# Sleep problems in prostate cancer patients: a comparison of several questionnaires measuring sleep quality

**Authors:** Andreas Hinz, Thomas Schulte, Michael Friedrich, Jochen Ernst, Katja Petrowski, Anja Mehnert-Theuerkauf

PMC · DOI: 10.3389/fpsyg.2026.1729459 · Frontiers in Psychology · 2026-02-11

## TL;DR

This study compares different questionnaires to measure sleep problems in prostate cancer patients and finds that sleep quality is worse than in the general population.

## Contribution

The study evaluates the interchangeability of sleep questionnaires and identifies three underlying factors in sleep items specific to prostate cancer patients.

## Key findings

- Sleep quality in prostate cancer patients was significantly worse than in the general population.
- Correlations between sleep scales suggest partial interchangeability but not full equivalence.
- Sleep problems were linked to anxiety, depression, and fear of cancer recurrence.

## Abstract

Prostate cancer (PCa) patients often suffer from sleep problems. The aims of this study were to compare several questionnaires for measuring sleep problems, to compare the sleep problems of PCa patients with those of the general population, to calculate associations between sleep problems and other variables, and to analyze the factor structure of sleep items.

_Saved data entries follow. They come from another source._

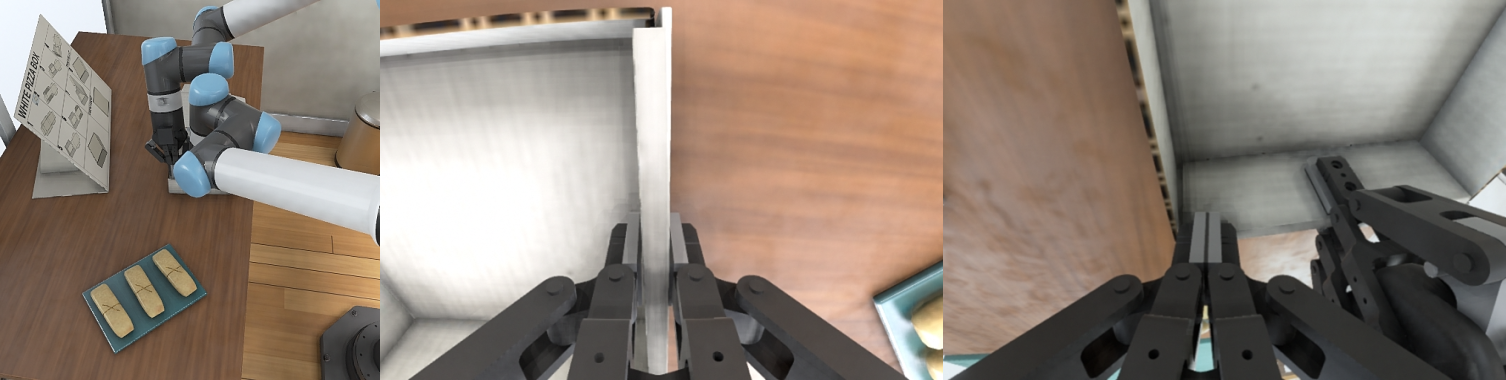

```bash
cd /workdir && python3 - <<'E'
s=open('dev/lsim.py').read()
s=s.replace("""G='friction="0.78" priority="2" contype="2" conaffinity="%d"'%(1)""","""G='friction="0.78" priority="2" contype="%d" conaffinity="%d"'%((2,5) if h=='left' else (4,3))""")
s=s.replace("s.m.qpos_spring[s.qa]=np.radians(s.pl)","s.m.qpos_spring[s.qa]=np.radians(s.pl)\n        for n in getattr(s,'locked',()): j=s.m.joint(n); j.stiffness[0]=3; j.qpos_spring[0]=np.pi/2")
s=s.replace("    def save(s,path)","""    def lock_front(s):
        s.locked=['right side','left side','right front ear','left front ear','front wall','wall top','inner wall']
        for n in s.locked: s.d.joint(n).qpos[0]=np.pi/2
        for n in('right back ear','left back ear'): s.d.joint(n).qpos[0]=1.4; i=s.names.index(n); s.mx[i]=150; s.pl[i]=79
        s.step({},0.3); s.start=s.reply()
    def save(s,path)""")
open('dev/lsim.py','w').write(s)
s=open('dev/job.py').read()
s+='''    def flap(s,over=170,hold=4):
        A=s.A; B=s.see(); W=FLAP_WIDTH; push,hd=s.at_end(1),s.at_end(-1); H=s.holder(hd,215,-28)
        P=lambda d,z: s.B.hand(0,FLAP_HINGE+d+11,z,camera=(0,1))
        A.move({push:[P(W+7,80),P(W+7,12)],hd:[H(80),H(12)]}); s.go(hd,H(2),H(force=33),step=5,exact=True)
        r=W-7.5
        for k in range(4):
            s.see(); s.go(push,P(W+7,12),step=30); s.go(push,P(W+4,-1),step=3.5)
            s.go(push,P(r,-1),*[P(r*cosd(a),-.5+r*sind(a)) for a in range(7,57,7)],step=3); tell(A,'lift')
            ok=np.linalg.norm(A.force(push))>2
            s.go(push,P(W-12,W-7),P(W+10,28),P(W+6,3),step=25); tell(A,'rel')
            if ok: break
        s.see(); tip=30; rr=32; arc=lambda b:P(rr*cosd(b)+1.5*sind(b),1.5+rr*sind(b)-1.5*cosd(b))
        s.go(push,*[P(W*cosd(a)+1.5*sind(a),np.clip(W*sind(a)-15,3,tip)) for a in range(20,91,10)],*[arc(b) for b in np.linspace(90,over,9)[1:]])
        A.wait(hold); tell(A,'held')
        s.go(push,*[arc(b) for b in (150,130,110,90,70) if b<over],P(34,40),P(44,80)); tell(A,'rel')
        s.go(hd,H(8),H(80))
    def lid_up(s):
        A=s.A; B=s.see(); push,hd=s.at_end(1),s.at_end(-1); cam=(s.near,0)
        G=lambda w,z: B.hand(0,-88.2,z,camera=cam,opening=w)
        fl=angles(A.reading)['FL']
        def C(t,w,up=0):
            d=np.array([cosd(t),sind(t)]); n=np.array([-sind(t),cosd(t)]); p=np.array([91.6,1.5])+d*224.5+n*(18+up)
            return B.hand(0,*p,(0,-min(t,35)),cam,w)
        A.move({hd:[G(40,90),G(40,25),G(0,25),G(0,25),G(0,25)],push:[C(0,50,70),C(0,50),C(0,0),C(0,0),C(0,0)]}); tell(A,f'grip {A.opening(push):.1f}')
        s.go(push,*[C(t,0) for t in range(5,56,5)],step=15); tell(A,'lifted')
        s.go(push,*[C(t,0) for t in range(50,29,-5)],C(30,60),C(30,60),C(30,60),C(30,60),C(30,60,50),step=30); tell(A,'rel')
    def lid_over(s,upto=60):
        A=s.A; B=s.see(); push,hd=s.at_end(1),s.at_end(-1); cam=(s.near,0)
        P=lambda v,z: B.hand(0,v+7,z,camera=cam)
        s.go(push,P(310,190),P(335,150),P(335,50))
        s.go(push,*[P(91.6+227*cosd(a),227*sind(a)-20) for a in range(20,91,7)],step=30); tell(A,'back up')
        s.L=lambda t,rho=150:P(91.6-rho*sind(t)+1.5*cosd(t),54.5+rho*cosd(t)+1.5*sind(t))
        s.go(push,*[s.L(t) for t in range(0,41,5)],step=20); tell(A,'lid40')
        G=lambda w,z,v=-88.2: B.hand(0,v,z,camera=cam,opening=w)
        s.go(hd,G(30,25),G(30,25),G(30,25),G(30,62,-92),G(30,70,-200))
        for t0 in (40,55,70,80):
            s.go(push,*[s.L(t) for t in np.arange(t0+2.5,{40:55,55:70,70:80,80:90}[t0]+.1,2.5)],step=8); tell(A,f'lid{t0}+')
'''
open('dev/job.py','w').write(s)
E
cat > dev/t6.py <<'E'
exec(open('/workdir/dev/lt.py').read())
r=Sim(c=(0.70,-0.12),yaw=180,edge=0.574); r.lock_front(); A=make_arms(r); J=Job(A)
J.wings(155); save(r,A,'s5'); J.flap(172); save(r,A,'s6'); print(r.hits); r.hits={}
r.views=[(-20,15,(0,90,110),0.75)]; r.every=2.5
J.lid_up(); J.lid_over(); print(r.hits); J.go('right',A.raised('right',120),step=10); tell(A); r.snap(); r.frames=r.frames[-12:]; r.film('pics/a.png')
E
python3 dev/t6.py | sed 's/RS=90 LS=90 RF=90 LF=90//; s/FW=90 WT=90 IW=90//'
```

A sample of 309 PCa patients treated in a German rehabilitation hospital were examined. Their sleep problems were assessed with the Pittsburgh Sleep Quality Index (PSQI), the Insomnia Sleep Scale (ISI), the Jenkins Sleep Scale (JSS), and two single-item measures. In addition, questionnaires on quality of life, anxiety, depression, and fear of cancer recurrence were used.

Sleep quality in the PCa group was markedly worse than that of the general population, with effect sizes between 0.69 and 0.97. The correlations between the sleep scales ranged from 0.64 to 0.84, which indicates a certain but not complete interchangeability. Sleep problems were associated with anxiety, depression, and fear of cancer recurrence. A principal component analysis yielded three factors underlying the items of the sleep instruments.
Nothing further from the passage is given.